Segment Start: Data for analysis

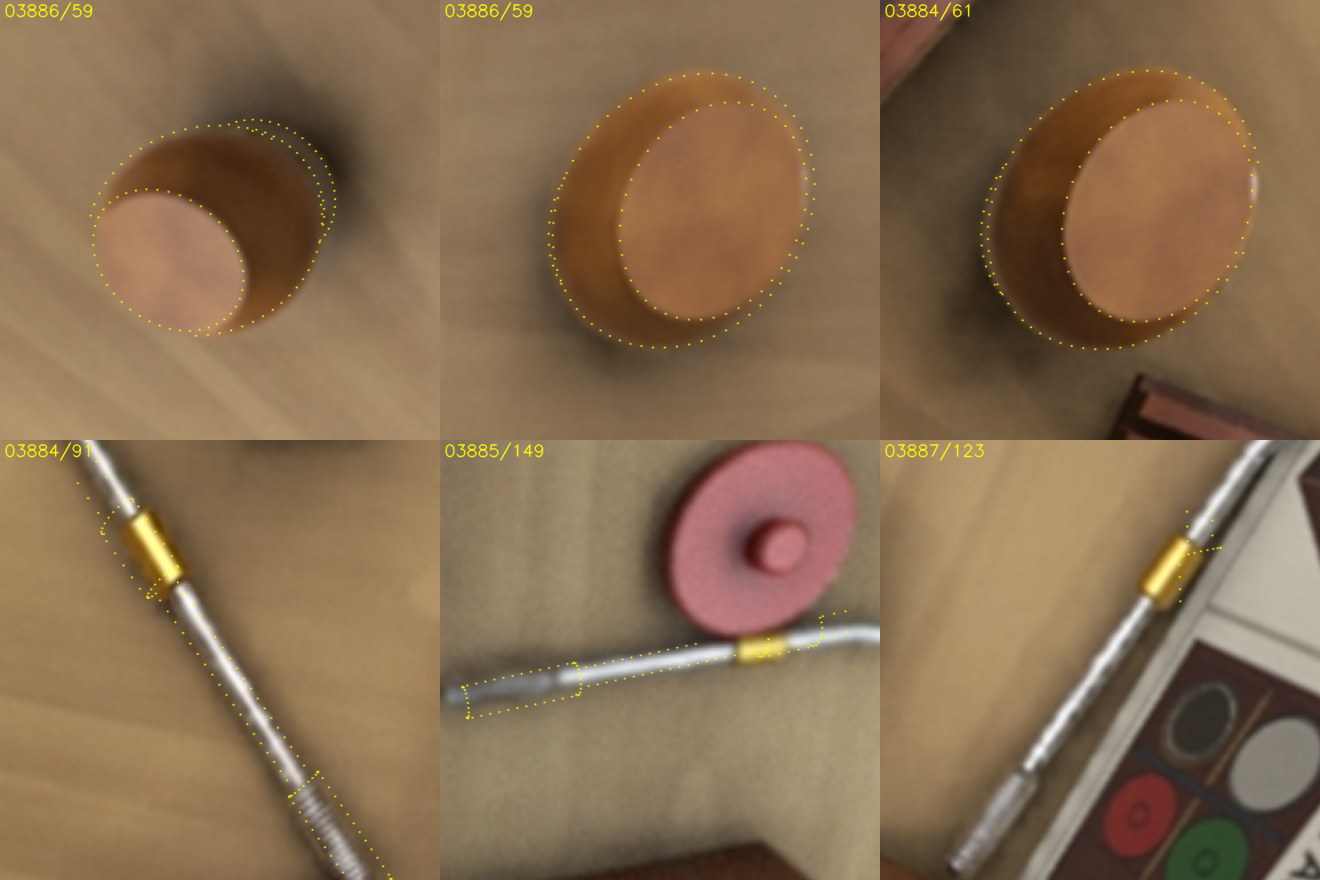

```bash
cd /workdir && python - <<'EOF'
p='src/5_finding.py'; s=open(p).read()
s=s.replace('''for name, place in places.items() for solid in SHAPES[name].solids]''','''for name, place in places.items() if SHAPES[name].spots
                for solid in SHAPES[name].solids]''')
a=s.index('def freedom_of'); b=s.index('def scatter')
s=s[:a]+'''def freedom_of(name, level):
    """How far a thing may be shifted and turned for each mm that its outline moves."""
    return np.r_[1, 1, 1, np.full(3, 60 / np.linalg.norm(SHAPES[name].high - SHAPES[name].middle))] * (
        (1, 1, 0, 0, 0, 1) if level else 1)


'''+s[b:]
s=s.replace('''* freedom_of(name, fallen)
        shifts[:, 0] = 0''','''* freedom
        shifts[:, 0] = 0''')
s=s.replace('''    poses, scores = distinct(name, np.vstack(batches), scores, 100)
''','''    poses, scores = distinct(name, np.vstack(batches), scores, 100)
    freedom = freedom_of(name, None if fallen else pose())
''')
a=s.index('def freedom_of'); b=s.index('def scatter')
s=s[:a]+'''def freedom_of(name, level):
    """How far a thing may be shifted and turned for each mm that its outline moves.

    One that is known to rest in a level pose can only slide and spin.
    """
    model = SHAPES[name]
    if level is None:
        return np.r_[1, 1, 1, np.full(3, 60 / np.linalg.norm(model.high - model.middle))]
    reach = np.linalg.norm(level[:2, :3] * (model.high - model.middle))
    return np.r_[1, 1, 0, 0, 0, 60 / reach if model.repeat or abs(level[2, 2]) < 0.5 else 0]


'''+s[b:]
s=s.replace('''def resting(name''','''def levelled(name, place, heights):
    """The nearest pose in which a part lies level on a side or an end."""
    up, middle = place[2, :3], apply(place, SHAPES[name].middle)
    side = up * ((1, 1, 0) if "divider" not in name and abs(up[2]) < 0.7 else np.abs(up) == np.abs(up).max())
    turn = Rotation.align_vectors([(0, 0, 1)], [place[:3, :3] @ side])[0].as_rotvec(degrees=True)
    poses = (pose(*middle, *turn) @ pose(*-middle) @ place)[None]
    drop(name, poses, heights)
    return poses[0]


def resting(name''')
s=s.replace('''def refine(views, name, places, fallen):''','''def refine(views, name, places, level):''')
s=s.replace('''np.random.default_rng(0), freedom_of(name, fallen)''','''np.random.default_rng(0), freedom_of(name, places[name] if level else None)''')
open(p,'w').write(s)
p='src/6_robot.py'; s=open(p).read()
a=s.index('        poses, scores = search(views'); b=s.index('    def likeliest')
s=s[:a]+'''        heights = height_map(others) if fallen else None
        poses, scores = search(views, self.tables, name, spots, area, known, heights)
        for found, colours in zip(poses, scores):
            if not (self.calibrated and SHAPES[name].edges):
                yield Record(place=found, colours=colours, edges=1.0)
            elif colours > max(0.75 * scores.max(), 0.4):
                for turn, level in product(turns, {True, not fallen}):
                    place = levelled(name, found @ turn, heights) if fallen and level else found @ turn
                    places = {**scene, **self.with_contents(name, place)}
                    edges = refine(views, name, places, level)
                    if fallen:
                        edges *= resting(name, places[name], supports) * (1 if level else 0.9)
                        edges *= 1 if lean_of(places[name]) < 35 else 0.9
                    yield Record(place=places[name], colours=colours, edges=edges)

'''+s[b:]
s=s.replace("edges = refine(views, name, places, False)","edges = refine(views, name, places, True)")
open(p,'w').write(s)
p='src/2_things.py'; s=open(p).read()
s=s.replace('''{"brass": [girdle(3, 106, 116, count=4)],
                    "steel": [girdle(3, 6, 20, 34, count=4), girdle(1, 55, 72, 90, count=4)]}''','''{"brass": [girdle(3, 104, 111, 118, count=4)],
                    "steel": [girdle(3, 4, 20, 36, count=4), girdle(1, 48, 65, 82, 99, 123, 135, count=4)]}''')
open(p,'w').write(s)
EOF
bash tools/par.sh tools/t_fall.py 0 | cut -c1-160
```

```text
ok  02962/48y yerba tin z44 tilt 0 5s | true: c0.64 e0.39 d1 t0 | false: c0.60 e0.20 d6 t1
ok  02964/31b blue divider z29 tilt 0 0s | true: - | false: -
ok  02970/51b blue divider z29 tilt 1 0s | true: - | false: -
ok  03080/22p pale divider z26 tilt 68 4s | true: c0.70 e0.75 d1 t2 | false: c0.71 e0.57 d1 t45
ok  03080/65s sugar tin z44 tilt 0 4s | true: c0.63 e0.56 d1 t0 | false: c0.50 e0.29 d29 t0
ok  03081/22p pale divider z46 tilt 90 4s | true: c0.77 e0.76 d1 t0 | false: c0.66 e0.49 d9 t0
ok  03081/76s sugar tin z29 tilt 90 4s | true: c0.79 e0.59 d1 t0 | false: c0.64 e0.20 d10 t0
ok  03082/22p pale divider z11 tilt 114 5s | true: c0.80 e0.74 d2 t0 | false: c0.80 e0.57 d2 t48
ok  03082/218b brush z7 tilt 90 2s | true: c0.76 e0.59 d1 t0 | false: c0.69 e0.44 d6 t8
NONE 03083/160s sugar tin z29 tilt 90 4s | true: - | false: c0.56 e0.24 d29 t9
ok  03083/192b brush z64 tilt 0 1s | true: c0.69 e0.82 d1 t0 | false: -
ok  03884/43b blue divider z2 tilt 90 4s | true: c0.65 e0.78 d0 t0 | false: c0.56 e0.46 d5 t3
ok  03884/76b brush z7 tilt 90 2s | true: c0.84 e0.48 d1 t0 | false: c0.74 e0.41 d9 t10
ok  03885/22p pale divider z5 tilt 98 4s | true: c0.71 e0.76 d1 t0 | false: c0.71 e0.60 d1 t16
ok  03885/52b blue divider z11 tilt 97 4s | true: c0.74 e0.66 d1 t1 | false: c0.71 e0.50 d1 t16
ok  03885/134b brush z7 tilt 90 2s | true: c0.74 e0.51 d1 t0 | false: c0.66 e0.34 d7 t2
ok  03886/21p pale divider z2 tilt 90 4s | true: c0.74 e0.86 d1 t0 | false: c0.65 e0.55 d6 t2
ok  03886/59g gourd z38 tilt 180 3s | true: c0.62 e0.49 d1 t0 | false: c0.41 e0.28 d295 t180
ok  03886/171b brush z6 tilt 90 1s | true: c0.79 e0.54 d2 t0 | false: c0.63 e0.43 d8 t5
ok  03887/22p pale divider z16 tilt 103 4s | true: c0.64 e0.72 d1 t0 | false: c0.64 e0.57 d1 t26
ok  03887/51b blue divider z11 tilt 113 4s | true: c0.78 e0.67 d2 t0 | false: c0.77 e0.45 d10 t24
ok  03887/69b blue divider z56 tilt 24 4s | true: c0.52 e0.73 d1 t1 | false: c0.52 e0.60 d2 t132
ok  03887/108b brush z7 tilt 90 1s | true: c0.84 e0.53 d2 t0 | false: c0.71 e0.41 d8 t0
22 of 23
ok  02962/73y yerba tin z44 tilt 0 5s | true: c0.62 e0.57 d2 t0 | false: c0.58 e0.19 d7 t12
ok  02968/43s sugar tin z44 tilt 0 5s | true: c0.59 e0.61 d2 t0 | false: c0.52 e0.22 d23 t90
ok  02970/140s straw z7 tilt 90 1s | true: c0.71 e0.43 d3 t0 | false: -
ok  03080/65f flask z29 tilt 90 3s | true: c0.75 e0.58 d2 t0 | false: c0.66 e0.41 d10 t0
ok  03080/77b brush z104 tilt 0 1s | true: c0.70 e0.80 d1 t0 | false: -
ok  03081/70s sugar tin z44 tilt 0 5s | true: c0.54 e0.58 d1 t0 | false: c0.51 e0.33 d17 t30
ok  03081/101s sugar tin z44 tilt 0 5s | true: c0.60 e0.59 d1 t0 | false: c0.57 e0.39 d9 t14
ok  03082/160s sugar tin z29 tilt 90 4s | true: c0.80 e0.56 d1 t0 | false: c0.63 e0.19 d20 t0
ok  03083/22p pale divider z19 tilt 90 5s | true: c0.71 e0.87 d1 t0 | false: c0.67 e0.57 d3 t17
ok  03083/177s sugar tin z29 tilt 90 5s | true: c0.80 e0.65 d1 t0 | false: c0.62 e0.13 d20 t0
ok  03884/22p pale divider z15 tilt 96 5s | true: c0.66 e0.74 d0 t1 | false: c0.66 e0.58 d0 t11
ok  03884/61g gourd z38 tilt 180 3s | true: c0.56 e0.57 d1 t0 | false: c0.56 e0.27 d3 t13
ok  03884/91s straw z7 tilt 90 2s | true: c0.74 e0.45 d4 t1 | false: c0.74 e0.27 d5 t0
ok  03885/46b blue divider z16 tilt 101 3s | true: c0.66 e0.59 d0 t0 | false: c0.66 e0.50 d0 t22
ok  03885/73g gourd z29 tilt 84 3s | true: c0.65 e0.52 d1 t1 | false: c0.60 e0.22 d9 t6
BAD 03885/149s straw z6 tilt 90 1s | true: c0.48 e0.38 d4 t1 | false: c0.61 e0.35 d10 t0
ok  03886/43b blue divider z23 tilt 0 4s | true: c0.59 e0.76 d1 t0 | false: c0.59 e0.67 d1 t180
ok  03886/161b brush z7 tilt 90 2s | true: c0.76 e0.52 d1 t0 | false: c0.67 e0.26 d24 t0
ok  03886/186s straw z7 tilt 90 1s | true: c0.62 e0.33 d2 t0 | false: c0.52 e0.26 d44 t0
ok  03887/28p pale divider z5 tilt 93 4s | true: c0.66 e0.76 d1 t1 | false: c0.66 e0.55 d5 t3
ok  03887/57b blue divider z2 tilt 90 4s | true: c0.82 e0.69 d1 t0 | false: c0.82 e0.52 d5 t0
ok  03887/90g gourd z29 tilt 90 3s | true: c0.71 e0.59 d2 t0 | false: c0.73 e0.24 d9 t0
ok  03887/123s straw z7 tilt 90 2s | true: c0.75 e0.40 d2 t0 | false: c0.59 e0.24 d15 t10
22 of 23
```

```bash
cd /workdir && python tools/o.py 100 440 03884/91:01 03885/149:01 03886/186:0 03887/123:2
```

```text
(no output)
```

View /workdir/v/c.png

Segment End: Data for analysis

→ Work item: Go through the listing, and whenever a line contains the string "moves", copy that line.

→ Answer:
    """How far a thing may be shifted and turned for each mm that its outline moves."""
    """How far a thing may be shifted and turned for each mm that its outline moves.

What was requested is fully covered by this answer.